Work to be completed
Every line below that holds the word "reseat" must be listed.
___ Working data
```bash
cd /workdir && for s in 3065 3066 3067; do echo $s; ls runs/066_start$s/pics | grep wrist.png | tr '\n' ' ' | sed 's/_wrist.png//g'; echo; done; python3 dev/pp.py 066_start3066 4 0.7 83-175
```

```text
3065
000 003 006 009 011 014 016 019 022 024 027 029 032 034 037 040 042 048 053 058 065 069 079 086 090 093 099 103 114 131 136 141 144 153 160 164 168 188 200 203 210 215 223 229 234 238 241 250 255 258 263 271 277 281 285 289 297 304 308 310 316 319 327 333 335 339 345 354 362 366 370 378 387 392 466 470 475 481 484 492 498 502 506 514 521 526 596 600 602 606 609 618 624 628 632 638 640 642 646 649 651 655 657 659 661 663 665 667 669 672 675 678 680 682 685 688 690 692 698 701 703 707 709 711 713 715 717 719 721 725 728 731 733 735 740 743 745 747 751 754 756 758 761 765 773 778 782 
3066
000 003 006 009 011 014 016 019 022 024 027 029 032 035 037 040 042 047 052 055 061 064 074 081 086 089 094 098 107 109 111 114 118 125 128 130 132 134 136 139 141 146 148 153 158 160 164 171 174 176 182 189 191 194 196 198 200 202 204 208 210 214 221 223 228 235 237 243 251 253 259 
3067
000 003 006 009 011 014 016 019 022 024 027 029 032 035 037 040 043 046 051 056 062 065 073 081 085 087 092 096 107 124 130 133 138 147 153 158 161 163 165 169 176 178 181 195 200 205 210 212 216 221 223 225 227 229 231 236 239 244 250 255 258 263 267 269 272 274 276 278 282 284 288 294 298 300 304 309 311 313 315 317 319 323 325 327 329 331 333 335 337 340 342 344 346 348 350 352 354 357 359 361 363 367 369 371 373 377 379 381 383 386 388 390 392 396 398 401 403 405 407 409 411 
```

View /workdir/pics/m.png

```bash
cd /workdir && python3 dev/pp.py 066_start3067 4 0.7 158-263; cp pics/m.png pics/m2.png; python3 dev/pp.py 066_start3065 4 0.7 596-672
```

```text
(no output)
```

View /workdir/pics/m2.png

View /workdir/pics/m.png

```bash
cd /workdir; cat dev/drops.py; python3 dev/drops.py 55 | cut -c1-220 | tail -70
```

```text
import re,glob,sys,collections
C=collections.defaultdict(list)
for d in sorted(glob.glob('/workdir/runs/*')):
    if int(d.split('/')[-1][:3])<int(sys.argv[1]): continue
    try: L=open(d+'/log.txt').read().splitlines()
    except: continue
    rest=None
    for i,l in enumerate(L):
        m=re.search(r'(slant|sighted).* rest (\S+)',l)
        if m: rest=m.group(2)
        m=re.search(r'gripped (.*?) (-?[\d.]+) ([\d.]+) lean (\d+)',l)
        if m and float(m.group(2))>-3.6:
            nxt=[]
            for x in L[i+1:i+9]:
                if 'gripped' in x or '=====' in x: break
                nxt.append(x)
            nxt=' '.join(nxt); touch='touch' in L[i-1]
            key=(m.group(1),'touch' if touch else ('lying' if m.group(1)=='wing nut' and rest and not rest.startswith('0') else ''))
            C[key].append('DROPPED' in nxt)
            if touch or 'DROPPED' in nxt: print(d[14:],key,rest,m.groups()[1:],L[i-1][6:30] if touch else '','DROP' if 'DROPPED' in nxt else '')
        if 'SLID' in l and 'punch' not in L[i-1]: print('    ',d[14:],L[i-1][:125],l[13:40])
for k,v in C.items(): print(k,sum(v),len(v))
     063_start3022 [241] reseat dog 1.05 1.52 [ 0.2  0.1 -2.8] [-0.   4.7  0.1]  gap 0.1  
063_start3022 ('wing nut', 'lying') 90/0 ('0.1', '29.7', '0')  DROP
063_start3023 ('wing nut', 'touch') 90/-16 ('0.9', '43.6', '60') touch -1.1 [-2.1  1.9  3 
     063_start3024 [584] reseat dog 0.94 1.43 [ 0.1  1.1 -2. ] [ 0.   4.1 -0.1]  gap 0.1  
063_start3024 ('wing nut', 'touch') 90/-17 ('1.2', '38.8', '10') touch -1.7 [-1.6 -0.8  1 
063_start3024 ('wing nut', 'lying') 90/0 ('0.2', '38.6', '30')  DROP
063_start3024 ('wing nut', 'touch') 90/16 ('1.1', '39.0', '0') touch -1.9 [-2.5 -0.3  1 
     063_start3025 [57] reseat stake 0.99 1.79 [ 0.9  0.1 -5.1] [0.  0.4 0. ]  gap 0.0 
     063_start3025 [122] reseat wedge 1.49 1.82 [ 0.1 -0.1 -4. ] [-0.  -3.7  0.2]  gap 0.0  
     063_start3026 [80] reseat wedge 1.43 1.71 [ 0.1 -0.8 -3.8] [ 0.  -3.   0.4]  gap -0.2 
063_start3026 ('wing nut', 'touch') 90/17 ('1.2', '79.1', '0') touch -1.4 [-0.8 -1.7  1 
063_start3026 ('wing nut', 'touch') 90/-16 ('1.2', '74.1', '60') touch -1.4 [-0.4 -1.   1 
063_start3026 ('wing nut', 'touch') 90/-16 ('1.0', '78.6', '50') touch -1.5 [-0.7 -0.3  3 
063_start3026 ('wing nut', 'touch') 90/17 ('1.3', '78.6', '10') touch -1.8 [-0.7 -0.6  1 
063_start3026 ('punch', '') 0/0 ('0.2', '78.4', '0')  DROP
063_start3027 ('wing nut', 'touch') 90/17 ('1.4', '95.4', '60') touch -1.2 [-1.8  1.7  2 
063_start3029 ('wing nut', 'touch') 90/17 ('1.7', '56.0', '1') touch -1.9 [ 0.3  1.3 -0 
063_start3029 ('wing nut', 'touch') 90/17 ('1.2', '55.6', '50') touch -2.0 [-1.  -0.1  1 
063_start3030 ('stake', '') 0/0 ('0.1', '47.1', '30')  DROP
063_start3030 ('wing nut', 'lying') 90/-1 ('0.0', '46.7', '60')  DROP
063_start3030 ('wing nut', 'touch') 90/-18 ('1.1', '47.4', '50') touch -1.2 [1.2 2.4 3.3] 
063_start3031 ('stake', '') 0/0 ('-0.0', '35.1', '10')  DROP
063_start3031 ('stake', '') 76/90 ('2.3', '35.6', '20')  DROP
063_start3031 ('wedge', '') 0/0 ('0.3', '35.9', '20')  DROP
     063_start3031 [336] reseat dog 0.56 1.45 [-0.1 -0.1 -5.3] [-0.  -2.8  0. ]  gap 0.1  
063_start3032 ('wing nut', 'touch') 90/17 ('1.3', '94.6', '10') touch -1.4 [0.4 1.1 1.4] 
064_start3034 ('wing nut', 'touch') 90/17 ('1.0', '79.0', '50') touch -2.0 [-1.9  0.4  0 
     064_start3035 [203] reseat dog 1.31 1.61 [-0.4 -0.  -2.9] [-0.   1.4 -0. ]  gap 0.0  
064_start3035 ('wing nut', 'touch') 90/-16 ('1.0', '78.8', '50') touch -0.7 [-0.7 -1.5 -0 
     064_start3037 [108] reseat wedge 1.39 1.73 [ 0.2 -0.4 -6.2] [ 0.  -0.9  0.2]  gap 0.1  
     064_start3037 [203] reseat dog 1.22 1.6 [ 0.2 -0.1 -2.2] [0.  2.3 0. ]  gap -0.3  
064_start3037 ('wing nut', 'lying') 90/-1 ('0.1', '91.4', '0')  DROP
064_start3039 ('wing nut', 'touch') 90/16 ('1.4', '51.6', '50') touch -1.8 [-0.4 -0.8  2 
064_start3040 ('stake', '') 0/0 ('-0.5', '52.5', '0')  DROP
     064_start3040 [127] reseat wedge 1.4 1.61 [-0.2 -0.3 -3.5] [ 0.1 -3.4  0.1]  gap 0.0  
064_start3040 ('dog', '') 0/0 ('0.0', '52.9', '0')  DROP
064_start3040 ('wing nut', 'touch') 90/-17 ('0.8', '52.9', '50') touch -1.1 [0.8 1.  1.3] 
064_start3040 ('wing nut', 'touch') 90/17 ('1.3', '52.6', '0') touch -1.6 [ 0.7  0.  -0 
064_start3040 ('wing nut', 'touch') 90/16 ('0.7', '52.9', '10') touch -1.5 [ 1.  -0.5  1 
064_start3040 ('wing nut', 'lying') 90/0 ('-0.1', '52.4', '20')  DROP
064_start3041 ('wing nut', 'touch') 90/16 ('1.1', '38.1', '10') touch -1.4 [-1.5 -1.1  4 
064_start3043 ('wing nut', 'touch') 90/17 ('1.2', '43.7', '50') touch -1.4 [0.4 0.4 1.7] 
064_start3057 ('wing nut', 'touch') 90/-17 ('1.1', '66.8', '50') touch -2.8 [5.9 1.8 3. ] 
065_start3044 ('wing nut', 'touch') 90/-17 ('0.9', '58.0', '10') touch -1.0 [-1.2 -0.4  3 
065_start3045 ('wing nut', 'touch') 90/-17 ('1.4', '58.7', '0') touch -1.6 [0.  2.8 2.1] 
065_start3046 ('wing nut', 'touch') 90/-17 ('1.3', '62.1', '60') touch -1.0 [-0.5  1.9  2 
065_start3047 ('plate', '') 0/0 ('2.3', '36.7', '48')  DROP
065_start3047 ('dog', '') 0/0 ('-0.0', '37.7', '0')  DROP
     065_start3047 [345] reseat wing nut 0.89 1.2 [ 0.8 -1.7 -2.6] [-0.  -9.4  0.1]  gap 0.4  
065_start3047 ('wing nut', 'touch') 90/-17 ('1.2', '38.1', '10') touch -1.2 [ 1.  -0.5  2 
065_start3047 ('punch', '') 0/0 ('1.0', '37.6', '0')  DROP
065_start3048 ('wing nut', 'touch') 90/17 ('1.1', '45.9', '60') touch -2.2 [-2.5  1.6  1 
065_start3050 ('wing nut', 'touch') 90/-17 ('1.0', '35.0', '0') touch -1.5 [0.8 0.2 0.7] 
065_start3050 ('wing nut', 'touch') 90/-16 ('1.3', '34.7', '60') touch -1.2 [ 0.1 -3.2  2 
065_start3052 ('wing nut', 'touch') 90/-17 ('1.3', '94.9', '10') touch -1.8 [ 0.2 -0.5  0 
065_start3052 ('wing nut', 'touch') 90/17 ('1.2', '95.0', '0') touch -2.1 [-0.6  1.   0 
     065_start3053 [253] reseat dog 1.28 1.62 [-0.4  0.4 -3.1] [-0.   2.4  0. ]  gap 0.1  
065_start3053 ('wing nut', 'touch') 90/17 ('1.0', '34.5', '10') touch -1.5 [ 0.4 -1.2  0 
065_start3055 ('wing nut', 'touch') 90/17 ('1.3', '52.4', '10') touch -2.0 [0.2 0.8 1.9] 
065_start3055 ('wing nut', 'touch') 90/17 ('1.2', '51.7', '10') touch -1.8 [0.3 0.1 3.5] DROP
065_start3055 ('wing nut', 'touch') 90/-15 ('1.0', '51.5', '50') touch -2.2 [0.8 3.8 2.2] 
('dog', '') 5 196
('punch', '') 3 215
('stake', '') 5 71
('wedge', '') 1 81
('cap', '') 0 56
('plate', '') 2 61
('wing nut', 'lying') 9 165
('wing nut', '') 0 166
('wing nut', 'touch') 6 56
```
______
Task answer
     063_start3022 [241] reseat dog 1.05 1.52 [ 0.2  0.1 -2.8] [-0.   4.7  0.1]  gap 0.1  
     063_start3024 [584] reseat dog 0.94 1.43 [ 0.1  1.1 -2. ] [ 0.   4.1 -0.1]  gap 0.1  
     063_start3025 [57] reseat stake 0.99 1.79 [ 0.9  0.1 -5.1] [0.  0.4 0. ]  gap 0.0 
     063_start3025 [122] reseat wedge 1.49 1.82 [ 0.1 -0.1 -4. ] [-0.  -3.7  0.2]  gap 0.0  
     063_start3026 [80] reseat wedge 1.43 1.71 [ 0.1 -0.8 -3.8] [ 0.  -3.   0.4]  gap -0.2 
     063_start3031 [336] reseat dog 0.56 1.45 [-0.1 -0.1 -5.3] [-0.  -2.8  0. ]  gap 0.1  
     064_start3035 [203] reseat dog 1.31 1.61 [-0.4 -0.  -2.9] [-0.   1.4 -0. ]  gap 0.0  
     064_start3037 [108] reseat wedge 1.39 1.73 [ 0.2 -0.4 -6.2] [ 0.  -0.9  0.2]  gap 0.1  
     064_start3037 [203] reseat dog 1.22 1.6 [ 0.2 -0.1 -2.2] [0.  2.3 0. ]  gap -0.3  
     064_start3040 [127] reseat wedge 1.4 1.61 [-0.2 -0.3 -3.5] [ 0.1 -3.4  0.1]  gap 0.0  
     065_start3047 [345] reseat wing nut 0.89 1.2 [ 0.8 -1.7 -2.6] [-0.  -9.4  0.1]  gap 0.4  
     065_start3053 [253] reseat dog 1.28 1.62 [-0.4  0.4 -3.1] [-0.   2.4  0. ]  gap 0.1  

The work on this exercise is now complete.